А когда налетел и завыл в дуплах ураганный ветер, он уже не сомневался в неотвратимости расплаты за покушение на покой этих мест. Черные деревья, казалось, задвигались, угрожающе скрипя, замахали ветвями-лапами. Напряженное состояние последних дней достигло предела. Жила совершенно потерял самообладание. В этот момент одна улежавшаяся снежная глыба, сорвавшись с толстого сука, пронеслась прямо перед его носом и чуть не выбила из рук ружье. Охотник сжался от ужаса. Попятившись, прилип спиной к стволу и, широко раскрыв глаза, оцепенело уставился на… разлохмаченный шлейф дыма. Вид быстро несущихся со стороны ключа черных клубов медленно выводил Жилу из прострации. Когда до него наконец дошло, что может так дымить, он, позабыв обо всем, помчался к стану. На бегу пытался вспомнить, хорошо ли закрыл поддувало, убрал ли от печки смолистые щепки. Весь мокрый взлетел на гребень, откуда хорошо видно зимушку, и — о ужас — на ее месте бесновался красный венец пламени.
Жила, с разрывающим нутро воем, упал на снег и забился в истерике.
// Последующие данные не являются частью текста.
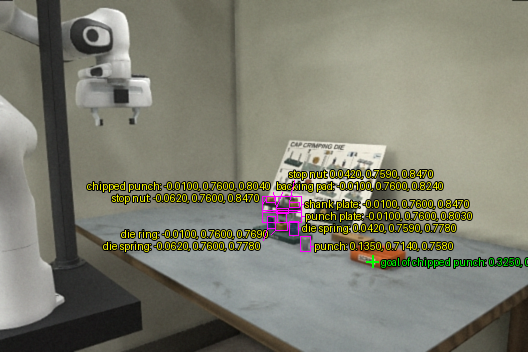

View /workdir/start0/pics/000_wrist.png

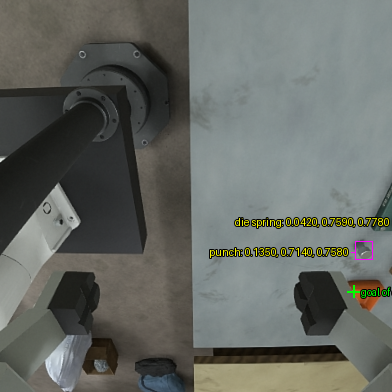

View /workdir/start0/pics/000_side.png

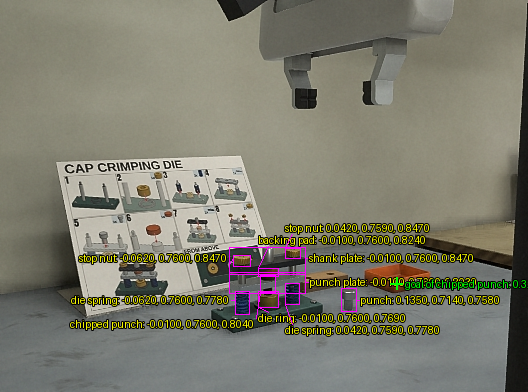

Он был сражен не столько видом полыхавшей зимушки (черт с ней — все равно больше не охотиться), сколько сознанием того, что вот так глупо сгорели все его труды — остерегаясь повторного налета на лабаз, Жила перенес пухлые связки пушнины в зимовье…
Рысь во время очередного визита к Рыжебородому обнаружила на месте его логова черный круг земли с покореженной железной печкой посередине да обледенелую топанину следов. От нее уходила одинокая парная колея.
Боцман не ведал, какая именно трагедия настигла его непримиримого врага, но было очевидно, что он лишился убежища и покинул это место. Теперь ему не давал покоя вопрос: «Куда ушел Рыжебородый? Может, он обосновался где-то поблизости?» Озабоченный кот отправился по следу.
Колея тянулась по широко прорубленной тропе вдоль подножья отрогов почти прямо, не углубляясь в распадки. На второй день пути Боцман перевалил по затяжному тягуну на противоположный склон Главного хребта. Здесь тропа Рыжебородого слилась с тропами других промысловиков и дальше змеилась хорошо накатанной лыжами и нартами дорогой по берегу торосистой, изъеденной промоинами реки, то приближаясь, то удаляясь от нее.
Эти места для рыси были знакомы: если совершить вниз по течению еще один переход, то можно выйти прямо к поселению двуногих, в котором живет добрый Крючконос. Сомнений не оставалось — враг покинул окрестности Белых скал.
И в самом деле, ни весной, ни летом никто не нарушал покоя и великолепия здешних мест. Боцман вольно жил в царстве Белых скал, ощущая себя самой важной частью этого светлого, прекрасного мира. Иногда он проходил по главной тропе Рыжебородого и с удовольствием отмечал, что она потихоньку зарастает и освежается лишь оленьими да медвежьими следами.